1. Ricalü'l-gayb: Gayb Erenleri

İslam Ansiklopedisi'nde Gayb Erenleri için şu ifadeler yer alıyor: 'Ricâlü’l-gayb telakkisine göre Allah, dünyanın cismanî düzenini sağlamaları için bazı insanların çeşitli görevler üstlenmesini takdir ettiği gibi âlemdeki mânevî ve ruhanî düzenin korunması, hayırların temini, kötülüklerin giderilmesinde sevdiği bazı kullarını görevlendirmiştir. Herkes tarafından kolayca tanınmadıkları veya gizli olan hakikatlere, sırlara vâkıf olduklarından ricâlü’l-gayb adı verilen bu seçkin kişilerin arasında bir düzen ve bir hiyerarşi vardır.'

Alevi Bektaşi ve diğer tasavvufi inançlara göre Gayb Erenleri bazen darda kalanların yardımına koşar, bazen de insanları türlü oyunlarla sınayarak ikrarlarını test ederler. Örneğin Bozatlı Hızır Gayb Erenleri'nin en bilinenlerinden ulularındandır.

2. Hacı Bektaş-ı Veli ve 7 Ulu Ozan

Yedi Ulu Ozan; tarihsel süreçte Alevilik, 12 İmamlara bağlılık, dönemin siyasî sorunları hakkında halkı aydınlatan ve o dönem için önemli olan Arapça ve Farsça gibi dilleri de bilmelerine rağmen eserlerini halkın anlayacağı Türkçe dilinde veren ozanlardır. İnanışa göre hem Alevi inancı uğruna verdikleri mücadele ve katlandıkları zulüm hem de edebî eserlerindeki insanları cezbeden içerik nedeniyle kendilerinden sonra gelen tüm ozanları etkilemiş ve artlarında iz bırakmışlardır. Sayılan bu sebeplerin yanı sıra, birçoğunun Ehli Beyt soyundan gelmesi de bu ozanların bugüne Yedi Ulular olarak gelmesine yol açar.

Cemlerde okunan deyişlerin tamamına yakını bu ozanlara aittir. Artık bir kutsal miras niteliğinde kuşaktan kuşağa taşınır olan bu deyişlerin eşi görülmedik sanatsal yapısı ve Ulu Ozanlar'ın gerektiğinde ölümden çekinmemeleri ve yapıtları, onları halk nezdinde ulu kılmıştır. 

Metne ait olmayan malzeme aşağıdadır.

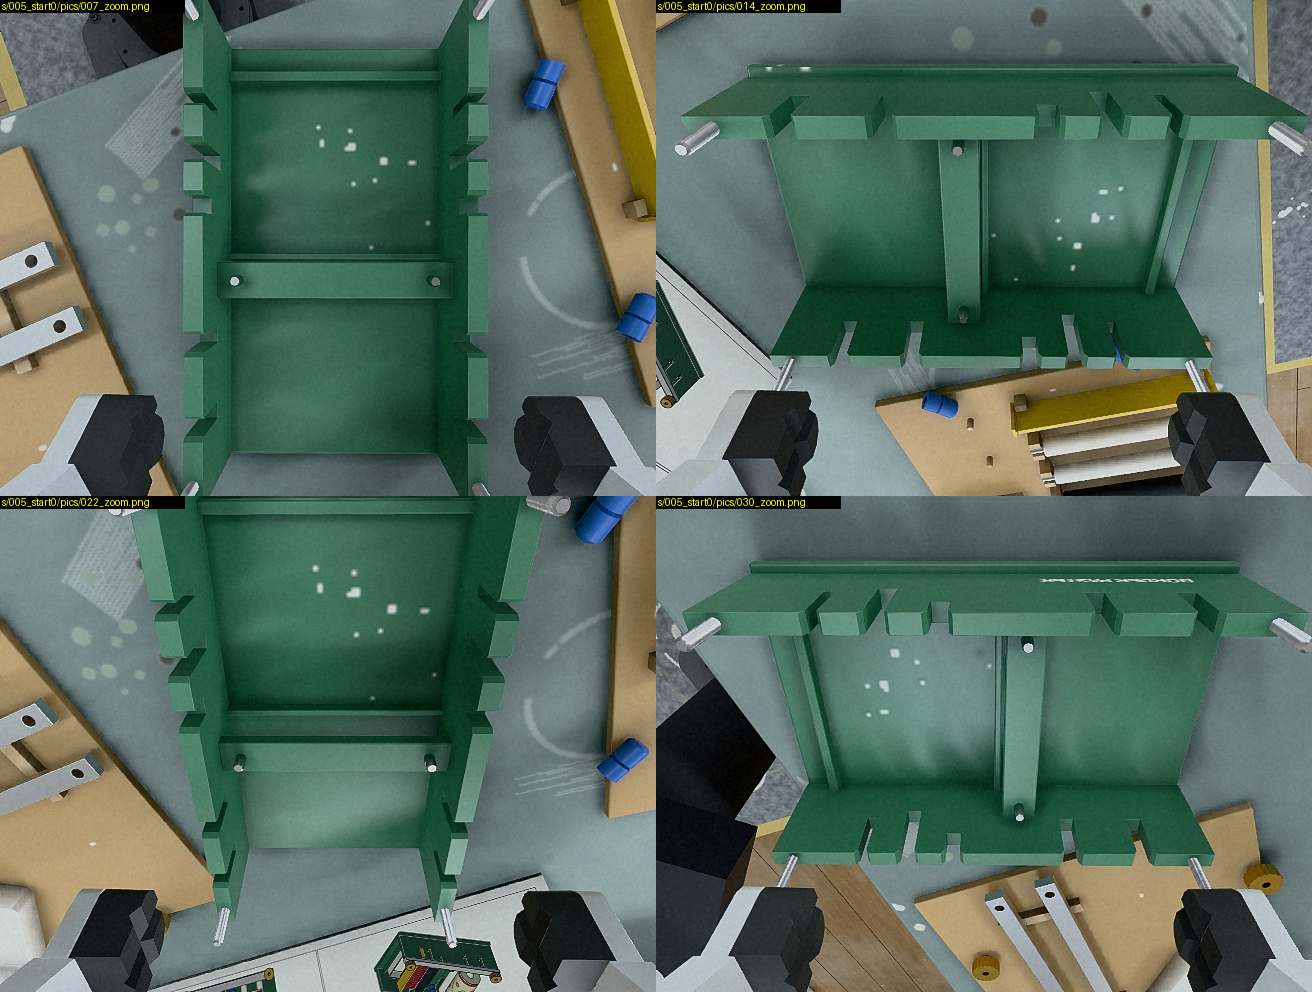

Çizimde, Anadolu Erenleri'nin hünkarı Hacı Bektaş-ı Veli'nin önünde 7 Ulu Ozan görünmektedir: Pir Sultan Abdal, İmadeddin Nesimi, Hatai (Şah İsmail), Kul Himmet, Fuzuli, Yemini ve Virani.

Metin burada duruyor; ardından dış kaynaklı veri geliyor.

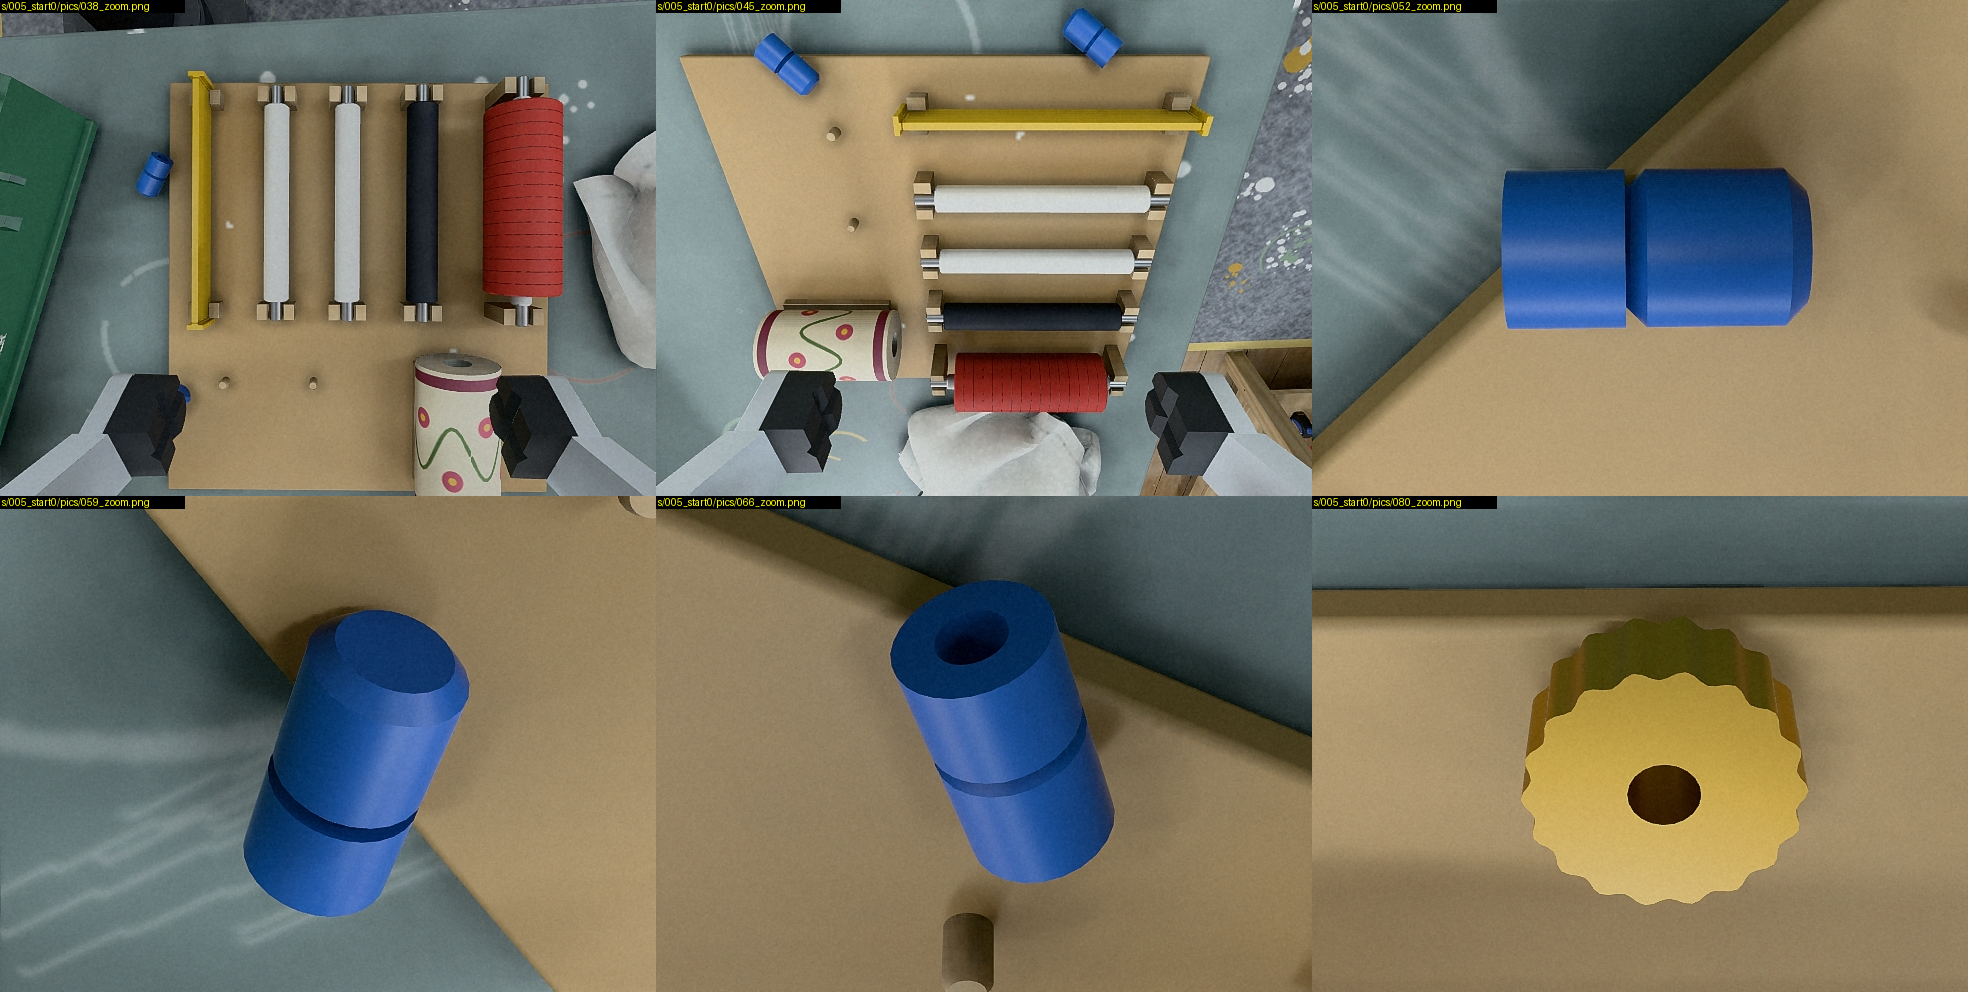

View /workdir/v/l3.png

Kaynak: https://tr.wikipedia.org/wiki/Yedi_Ulu_Ozan

3. Teslim Abdal

Teslim Sultan Abdal, Türk halk edebiyatının tekke-tasavvuf şiiri bağlamındaki önemli temsilcilerindendir. Yaşadığı dönemde yazılmış bir eseri ve biyografisi yoktur. Kim olduğu ve hayatı hakkındaki bilgiler, sözlü gelenekte anlatılagelen rivayetlere ve farklı zamanlara ait cönk ve mecmualarda geçen şiirlerden hareketle yapılan yorumlara dayanmaktadır. Bu yorumlara göre Teslim Sultan Abdal veya Teslim Abdal, bazen farklı şahsiyetler olarak görülmüş, bazen de anlatıldığı bağlamın etkinliğine ve kendisi ya da yakınları adına izafe edilmiş mezar, türbe, zaviye gibi mekânların varlığına bağlı olarak o bölgede yaşamış biri olarak düşünülmüştür.

Teslim Sultan Abdal, farklı bağlamlarda çok sevilen ve sürekli kendinden söz ettiren biridir. Alevi Bektaşi çevrelerinde önemli yere sahip pirlerden ve büyük şairlerden biri kabul edilir. Onun son derece yaygın bir şöhrete ulaşmasında, inandıklarını sade ve akıcı bir Türkçe ile ifade etmesi yanında, Pir Sultan Abdal gibi 'ötekileştirilen Alevilerin sesi' özelliği çerçevesinde algılanmasının da önemli olduğu görülür. Hakkında yazılanlardan ve şiirlerinden anlaşıldığı kadarıyla piri Alioğlu, Şeyh Bedrettin mürididir. Teslim Abdal'ın da muhtemelen Şeyh Bedrettin taraftarı olduğu ve bu yüzden sürgün edildiği iddiaları, onu, Alevi-Bektaşi çevrelerinde bir cazibe merkezi hâline getirmiştir.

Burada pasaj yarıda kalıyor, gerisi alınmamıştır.